Майф вздрогнул. Коснувшись зияющей раны, Ивлев не стал церемониться. Он надавил со всей силы, не заботясь о реакции собеседника.
— Да что вы обо мне вообще знаете? — начал огрызаться Майф, — Вы и понятия не имеете ничего о моей жизни!
— Вы о том, как подвергались издевательствам в детском доме из-за внешности? Или о том, что именно поэтому вас так никто и не усыновил? Или о смерти вашей самой близкой подруги, от которой вы до сих пор не оправились?
— Я смотрю, вы хорошо подготовились....
— Око Церкви не дремлет.
— Вот только времена инквизиции давно прошли.
— Вы ошибаетесь.
Второй, не менее болезненный укол на этот раз вонзился в самое уязвимое место. Внутренняя дерзость Майфа начала переходить в панику. Мужчина повернул голову, и его взгляд впился в сверток, лежащий на диване.
— Вот то, о чем я говорил, — не отводя взгляда от спящего Лиллафа, сказал Дин-Сой, — В вашей реальности будут уничтожать таких, как я.
— Каких — таких? — проследив за взглядом Майфа, спросил храмовник.
— Можете не строить из себя идиота.
— А мы не в постель к вам лезем, господин Дин-Сой, — спокойно ответил Ивлев. — Мы просим помощи.
— Помощи?! — нервно рассмеялся Дин-Сой, — Вы вваливаетесь в мой дом, как бандиты, тычете в меня своей пушкой и просите помощи?!
— Нет смысла скрывать, что и наши методы, и взгляды резко отличаются от современной реальности, — тяжело вздохнул Ивлев, стукнув пару раз ладонями о дужки кресла, — Изменится все не сразу. Не беспокойтесь, на ваш век хватит.
Развернувшись мужчина яростно взглянул на Ивлева и создалось ощущение, что он хотел плеснуть содержимое стакана прямо в лицо крестоносцу. Однако, это продолжалось лишь мгновение.
— Моя жизнь — это сцена, а вы хотите чтобы я своими руками уничтожил все то, что так горячо люблю!
— Вы совсем не о том думаете. Изменения грядут и они — неизбежны. За эти изменения взялся очень влиятельный Высший. Мир, описываемый им, слишком соблазнителен для всех. Вот только итог может сильно разниться с наступающей реальностью, — с удивительным спокойствием ответил крестоносец, — Вы абсолютно уверены в том, что будет именно так, как он вам обещал?

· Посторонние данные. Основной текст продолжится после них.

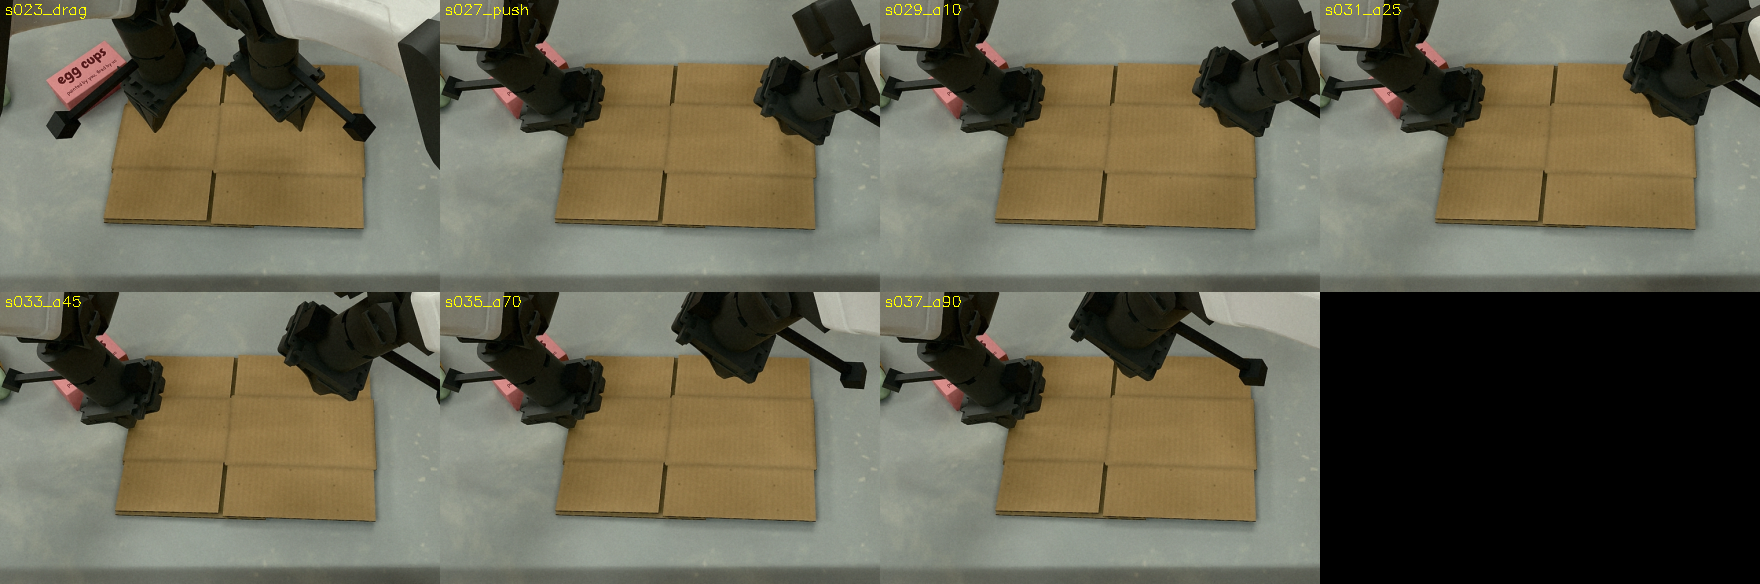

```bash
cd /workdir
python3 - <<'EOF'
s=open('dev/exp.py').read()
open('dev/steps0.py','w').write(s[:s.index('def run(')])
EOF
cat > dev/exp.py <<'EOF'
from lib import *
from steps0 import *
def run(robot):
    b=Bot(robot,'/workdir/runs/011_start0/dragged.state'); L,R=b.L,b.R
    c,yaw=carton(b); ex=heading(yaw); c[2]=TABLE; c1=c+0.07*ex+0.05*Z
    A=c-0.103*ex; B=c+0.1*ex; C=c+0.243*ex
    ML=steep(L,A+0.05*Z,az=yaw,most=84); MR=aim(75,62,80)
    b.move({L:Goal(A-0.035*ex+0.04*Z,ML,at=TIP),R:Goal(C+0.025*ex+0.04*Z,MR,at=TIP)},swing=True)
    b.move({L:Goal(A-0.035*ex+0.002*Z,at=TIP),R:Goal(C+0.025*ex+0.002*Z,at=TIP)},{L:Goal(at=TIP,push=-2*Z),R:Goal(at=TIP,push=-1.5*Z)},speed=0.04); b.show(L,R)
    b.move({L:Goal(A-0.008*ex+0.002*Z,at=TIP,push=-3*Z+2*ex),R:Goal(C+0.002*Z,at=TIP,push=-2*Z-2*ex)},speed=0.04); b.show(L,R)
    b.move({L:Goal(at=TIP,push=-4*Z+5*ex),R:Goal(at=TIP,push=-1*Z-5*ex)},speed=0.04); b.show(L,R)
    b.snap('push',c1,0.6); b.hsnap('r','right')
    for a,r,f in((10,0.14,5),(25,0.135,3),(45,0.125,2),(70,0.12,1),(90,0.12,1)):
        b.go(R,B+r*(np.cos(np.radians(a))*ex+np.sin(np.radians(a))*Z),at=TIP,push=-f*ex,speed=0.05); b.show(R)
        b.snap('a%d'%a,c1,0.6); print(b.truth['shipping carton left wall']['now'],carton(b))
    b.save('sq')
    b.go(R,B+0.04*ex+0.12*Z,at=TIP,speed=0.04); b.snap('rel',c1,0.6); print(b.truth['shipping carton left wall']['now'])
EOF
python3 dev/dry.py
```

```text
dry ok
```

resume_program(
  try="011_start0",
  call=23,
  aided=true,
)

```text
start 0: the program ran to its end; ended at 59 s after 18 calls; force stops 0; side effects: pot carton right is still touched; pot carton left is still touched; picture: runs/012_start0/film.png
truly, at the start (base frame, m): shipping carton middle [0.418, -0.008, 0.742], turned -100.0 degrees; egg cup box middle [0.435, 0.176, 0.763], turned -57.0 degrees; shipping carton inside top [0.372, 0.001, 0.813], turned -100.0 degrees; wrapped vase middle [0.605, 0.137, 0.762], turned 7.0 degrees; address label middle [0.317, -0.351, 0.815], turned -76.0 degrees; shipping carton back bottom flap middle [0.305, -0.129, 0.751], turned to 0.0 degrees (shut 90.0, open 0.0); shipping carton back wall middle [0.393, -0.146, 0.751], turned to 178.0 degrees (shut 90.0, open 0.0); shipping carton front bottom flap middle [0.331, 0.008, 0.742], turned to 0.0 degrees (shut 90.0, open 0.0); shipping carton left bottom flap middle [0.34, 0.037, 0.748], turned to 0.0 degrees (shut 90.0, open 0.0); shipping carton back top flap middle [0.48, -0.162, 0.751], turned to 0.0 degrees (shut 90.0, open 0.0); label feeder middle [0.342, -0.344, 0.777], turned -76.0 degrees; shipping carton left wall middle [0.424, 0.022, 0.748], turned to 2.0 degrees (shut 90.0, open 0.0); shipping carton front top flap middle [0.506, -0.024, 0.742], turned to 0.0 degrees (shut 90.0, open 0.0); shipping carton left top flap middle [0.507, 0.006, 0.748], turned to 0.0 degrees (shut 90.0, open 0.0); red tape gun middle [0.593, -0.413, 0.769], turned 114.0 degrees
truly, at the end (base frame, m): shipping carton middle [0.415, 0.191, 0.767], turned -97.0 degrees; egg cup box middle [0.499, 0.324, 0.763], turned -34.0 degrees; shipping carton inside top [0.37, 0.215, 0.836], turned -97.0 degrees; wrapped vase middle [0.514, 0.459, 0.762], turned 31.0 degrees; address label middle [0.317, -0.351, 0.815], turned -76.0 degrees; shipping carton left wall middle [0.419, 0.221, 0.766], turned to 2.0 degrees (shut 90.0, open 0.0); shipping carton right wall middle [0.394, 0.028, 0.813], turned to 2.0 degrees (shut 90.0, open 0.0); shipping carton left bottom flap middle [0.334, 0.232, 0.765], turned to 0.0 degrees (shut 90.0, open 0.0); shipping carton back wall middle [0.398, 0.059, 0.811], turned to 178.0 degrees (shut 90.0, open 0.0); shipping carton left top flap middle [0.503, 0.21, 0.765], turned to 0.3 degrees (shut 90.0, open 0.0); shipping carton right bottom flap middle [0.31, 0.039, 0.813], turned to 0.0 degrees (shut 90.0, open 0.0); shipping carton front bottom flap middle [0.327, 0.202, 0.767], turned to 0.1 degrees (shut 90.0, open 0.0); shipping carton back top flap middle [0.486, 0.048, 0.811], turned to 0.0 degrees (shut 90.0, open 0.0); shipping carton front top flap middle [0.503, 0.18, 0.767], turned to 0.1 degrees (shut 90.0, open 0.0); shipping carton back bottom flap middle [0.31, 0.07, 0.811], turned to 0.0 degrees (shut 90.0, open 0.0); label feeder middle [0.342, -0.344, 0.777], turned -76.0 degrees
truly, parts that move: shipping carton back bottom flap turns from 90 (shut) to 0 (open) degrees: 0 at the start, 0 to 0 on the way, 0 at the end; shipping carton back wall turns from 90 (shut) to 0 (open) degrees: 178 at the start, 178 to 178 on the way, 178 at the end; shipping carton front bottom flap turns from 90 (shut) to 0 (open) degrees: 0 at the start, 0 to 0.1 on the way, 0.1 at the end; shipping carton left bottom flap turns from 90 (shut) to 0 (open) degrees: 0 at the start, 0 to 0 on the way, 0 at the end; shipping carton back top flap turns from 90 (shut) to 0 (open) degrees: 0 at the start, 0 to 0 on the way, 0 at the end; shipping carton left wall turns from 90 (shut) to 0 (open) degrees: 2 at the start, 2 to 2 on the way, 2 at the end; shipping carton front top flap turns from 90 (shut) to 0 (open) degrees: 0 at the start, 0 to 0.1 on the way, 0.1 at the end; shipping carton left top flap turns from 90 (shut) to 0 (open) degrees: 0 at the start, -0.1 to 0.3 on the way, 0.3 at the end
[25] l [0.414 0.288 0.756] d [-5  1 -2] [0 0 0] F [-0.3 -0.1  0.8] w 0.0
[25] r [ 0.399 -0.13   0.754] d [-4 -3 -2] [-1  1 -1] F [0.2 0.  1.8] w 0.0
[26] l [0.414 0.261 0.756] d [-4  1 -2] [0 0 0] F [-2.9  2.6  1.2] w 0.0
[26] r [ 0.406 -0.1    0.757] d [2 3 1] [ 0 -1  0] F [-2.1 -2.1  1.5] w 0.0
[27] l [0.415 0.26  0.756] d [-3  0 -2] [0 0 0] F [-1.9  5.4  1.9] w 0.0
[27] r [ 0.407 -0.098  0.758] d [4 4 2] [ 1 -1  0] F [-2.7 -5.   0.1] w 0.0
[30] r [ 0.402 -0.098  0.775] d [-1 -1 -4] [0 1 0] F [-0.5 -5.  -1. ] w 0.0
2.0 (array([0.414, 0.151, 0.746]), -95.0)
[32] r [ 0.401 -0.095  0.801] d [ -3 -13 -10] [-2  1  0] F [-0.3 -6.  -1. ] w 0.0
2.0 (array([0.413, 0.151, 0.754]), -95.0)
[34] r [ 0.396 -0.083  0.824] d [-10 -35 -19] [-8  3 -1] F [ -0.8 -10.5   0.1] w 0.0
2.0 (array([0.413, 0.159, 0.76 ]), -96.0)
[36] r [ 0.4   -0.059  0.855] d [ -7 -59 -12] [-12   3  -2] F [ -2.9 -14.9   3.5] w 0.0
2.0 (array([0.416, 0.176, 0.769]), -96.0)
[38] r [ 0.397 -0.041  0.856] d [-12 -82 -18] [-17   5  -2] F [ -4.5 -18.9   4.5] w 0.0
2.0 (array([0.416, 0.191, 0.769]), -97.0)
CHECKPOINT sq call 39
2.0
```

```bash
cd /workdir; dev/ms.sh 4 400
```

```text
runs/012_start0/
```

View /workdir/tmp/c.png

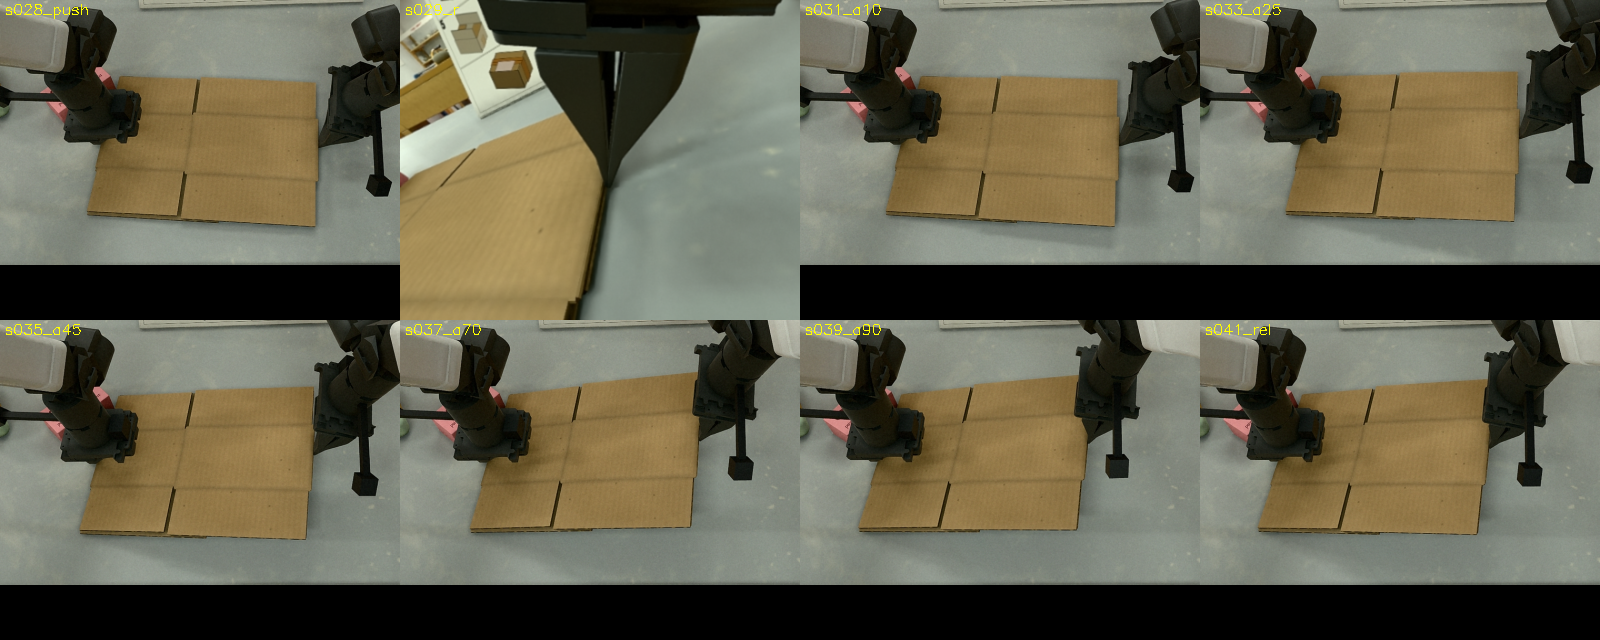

— Ну раз уж изменения неизбежны, то я абсолютно уверен в том, что революция сделает мир лучше, чем сейчас.
— Но не с нами?
— Не с вами.
— Что ж, тогда вам надо знать, что любая революция — это холод, голод и смерть. — Слишком громко усмехнулся крестоносец, — Повторю — любая. Нестабильность экономики, нищета и социальная неразбериха. В этом котле хаоса сгинет целая цивилизация. Только глупые люди считают, что, совершив переворот, наутро проснутся в желаемой утопии. Вовсе нет. Скорее всего, они проснутся на руинах бывшего благополучия.